In accordance with the general concept of Pikku'Aḥ Nefesh ("danger to life"), the violation of Sabbath laws is not only permitted but demanded by the rabbis in order to save an unborn child. All necessary measures may therefore be taken on the Sabbath in connection with childbirth (Shab. 18:3), as laid down subsequently by Maimonides and the Shulḥan Arukh. For the first three days after the child's birth, the mother has the status of a person who is in mortal danger; the Sabbath may be violated on her behalf, even if she declares such an action unnecessary, provided that a doctor, a nurse, or even someone moderately knowledgeable in medicine deems the action necessary. During the next four days, the woman is still considered to be in grave danger, but her assurance that certain actions need not be taken in violation of the Sabbath has precedence over the opinion of experts. Over the following 23 days, the new mother is considered to be ill, but not sick enough to be in mortal danger, and only rabbinic (not biblical) decrees may be violated on her behalf on the Sabbath. A non-Jew, however, may perform any action thought necessary for the new mother, including one forbidden by Torah law. Even at this last stage, should serious complications arise, the woman is again considered to be in mortal danger and she must be treated accordingly.

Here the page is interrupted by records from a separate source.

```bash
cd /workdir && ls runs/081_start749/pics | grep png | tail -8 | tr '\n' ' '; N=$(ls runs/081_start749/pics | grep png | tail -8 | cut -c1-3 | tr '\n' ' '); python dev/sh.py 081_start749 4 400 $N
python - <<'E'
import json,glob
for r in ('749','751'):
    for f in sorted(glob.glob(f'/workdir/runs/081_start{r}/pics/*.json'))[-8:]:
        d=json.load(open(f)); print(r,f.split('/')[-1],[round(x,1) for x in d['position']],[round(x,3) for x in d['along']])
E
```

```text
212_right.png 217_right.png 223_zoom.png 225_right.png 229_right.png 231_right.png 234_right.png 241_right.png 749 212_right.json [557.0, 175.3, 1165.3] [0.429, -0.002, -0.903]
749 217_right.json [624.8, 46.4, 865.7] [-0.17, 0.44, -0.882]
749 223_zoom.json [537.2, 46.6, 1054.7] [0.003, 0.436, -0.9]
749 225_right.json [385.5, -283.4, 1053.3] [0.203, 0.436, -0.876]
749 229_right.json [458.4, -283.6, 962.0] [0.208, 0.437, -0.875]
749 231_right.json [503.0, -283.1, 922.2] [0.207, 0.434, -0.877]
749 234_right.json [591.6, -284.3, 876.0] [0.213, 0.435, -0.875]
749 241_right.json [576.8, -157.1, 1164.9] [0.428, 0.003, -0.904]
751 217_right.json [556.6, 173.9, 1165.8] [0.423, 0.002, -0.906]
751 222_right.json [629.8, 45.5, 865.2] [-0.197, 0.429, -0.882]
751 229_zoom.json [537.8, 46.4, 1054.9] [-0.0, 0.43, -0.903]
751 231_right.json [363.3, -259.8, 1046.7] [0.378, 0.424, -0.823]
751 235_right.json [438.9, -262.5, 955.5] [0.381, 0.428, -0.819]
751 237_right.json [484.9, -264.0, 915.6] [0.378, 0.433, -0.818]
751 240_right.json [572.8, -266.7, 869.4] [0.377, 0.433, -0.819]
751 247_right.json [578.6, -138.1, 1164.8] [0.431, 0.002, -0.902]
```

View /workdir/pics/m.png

The rabbis followed the Greek scientists in believing that a seven-month-old fetus would survive, and that an eight-month-old would not. The Mishnah (Bekh. 8:2) refers to Caesarean births, declaring that any First-Born child delivered in this way does not have the rights or duties of the first-born (nor does any child born subsequently to that mother).
Much folklore and superstition---often of non-Jewish origin---accompanied Jewish birth customs. Amulets and talismans were placed above the bed of an expectant mother. After the birth, family and friends would gather nightly to say prayers designed to ward off evil spirits, especially Lilith, the female demon who supposedly tries to kill all newborn children.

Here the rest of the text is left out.